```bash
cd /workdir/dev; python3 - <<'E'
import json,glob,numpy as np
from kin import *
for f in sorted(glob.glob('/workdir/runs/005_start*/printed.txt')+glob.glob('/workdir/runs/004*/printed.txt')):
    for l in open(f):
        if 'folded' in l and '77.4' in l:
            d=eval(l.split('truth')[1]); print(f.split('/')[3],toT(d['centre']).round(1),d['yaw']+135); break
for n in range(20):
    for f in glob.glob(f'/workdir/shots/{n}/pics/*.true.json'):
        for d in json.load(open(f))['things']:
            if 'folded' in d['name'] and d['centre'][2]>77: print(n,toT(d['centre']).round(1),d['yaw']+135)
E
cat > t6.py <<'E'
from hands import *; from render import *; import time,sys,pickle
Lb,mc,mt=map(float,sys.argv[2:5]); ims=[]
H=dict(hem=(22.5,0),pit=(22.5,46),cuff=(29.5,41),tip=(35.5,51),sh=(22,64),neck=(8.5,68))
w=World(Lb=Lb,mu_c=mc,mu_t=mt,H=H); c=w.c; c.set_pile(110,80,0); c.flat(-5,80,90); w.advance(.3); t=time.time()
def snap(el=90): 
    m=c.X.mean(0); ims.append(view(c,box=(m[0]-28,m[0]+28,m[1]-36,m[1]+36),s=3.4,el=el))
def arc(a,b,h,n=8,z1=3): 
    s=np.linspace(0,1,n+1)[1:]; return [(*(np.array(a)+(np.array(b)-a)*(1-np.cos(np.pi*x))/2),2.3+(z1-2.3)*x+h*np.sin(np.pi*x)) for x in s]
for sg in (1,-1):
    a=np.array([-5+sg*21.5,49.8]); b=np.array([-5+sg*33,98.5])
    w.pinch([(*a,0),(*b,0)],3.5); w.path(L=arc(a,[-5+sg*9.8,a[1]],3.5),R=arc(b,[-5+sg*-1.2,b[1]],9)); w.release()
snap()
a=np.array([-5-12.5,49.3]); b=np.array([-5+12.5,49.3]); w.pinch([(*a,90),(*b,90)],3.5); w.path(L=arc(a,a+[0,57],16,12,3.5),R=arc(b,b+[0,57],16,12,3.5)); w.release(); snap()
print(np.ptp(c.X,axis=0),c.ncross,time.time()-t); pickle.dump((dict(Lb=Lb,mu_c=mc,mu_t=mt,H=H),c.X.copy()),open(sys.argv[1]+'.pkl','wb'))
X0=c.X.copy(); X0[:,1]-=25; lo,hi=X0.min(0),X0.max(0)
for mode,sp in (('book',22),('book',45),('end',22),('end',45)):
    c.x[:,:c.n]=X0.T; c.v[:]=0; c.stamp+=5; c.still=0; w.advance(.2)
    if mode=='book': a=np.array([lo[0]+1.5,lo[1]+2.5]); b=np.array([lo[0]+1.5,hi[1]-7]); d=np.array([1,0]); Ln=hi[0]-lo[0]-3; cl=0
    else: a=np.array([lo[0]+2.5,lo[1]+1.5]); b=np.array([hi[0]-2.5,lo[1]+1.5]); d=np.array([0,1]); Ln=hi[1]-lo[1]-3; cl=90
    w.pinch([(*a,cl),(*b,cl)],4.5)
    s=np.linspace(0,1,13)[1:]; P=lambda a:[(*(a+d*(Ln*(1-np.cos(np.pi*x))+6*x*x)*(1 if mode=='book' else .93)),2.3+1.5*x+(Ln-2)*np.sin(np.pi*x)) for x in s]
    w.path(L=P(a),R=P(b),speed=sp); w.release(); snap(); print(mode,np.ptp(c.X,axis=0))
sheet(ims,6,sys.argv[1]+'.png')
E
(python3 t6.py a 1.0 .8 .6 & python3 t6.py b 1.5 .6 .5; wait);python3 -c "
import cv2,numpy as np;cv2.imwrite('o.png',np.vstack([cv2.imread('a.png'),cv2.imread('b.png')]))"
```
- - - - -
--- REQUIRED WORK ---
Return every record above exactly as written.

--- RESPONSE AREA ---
```bash
cd /workdir/dev; python3 - <<'E'
import json,glob,numpy as np
from kin import *
for f in sorted(glob.glob('/workdir/runs/005_start*/printed.txt')+glob.glob('/workdir/runs/004*/printed.txt')):
    for l in open(f):
        if 'folded' in l and '77.4' in l:
            d=eval(l.split('truth')[1]); print(f.split('/')[3],toT(d['centre']).round(1),d['yaw']+135); break
for n in range(20):
    for f in glob.glob(f'/workdir/shots/{n}/pics/*.true.json'):
        for d in json.load(open(f))['things']:
            if 'folded' in d['name'] and d['centre'][2]>77: print(n,toT(d['centre']).round(1),d['yaw']+135)
E
cat > t6.py <<'E'
from hands import *; from render import *; import time,sys,pickle
Lb,mc,mt=map(float,sys.argv[2:5]); ims=[]
H=dict(hem=(22.5,0),pit=(22.5,46),cuff=(29.5,41),tip=(35.5,51),sh=(22,64),neck=(8.5,68))
w=World(Lb=Lb,mu_c=mc,mu_t=mt,H=H); c=w.c; c.set_pile(110,80,0); c.flat(-5,80,90); w.advance(.3); t=time.time()
def snap(el=90): 
    m=c.X.mean(0); ims.append(view(c,box=(m[0]-28,m[0]+28,m[1]-36,m[1]+36),s=3.4,el=el))
def arc(a,b,h,n=8,z1=3): 
    s=np.linspace(0,1,n+1)[1:]; return [(*(np.array(a)+(np.array(b)-a)*(1-np.cos(np.pi*x))/2),2.3+(z1-2.3)*x+h*np.sin(np.pi*x)) for x in s]
for sg in (1,-1):
    a=np.array([-5+sg*21.5,49.8]); b=np.array([-5+sg*33,98.5])
    w.pinch([(*a,0),(*b,0)],3.5); w.path(L=arc(a,[-5+sg*9.8,a[1]],3.5),R=arc(b,[-5+sg*-1.2,b[1]],9)); w.release()
snap()
a=np.array([-5-12.5,49.3]); b=np.array([-5+12.5,49.3]); w.pinch([(*a,90),(*b,90)],3.5); w.path(L=arc(a,a+[0,57],16,12,3.5),R=arc(b,b+[0,57],16,12,3.5)); w.release(); snap()
print(np.ptp(c.X,axis=0),c.ncross,time.time()-t); pickle.dump((dict(Lb=Lb,mu_c=mc,mu_t=mt,H=H),c.X.copy()),open(sys.argv[1]+'.pkl','wb'))
X0=c.X.copy(); X0[:,1]-=25; lo,hi=X0.min(0),X0.max(0)
for mode,sp in (('book',22),('book',45),('end',22),('end',45)):
    c.x[:,:c.n]=X0.T; c.v[:]=0; c.stamp+=5; c.still=0; w.advance(.2)
    if mode=='book': a=np.array([lo[0]+1.5,lo[1]+2.5]); b=np.array([lo[0]+1.5,hi[1]-7]); d=np.array([1,0]); Ln=hi[0]-lo[0]-3; cl=0
    else: a=np.array([lo[0]+2.5,lo[1]+1.5]); b=np.array([hi[0]-2.5,lo[1]+1.5]); d=np.array([0,1]); Ln=hi[1]-lo[1]-3; cl=90
    w.pinch([(*a,cl),(*b,cl)],4.5)
    s=np.linspace(0,1,13)[1:]; P=lambda a:[(*(a+d*(Ln*(1-np.cos(np.pi*x))+6*x*x)*(1 if mode=='book' else .93)),2.3+1.5*x+(Ln-2)*np.sin(np.pi*x)) for x in s]
    w.path(L=P(a),R=P(b),speed=sp); w.release(); snap(); print(mode,np.ptp(c.X,axis=0))
sheet(ims,6,sys.argv[1]+'.png')
E
(python3 t6.py a 1.0 .8 .6 & python3 t6.py b 1.5 .6 .5; wait);python3 -c "
import cv2,numpy as np;cv2.imwrite('o.png',np.vstack([cv2.imread('a.png'),cv2.imread('b.png')]))"
```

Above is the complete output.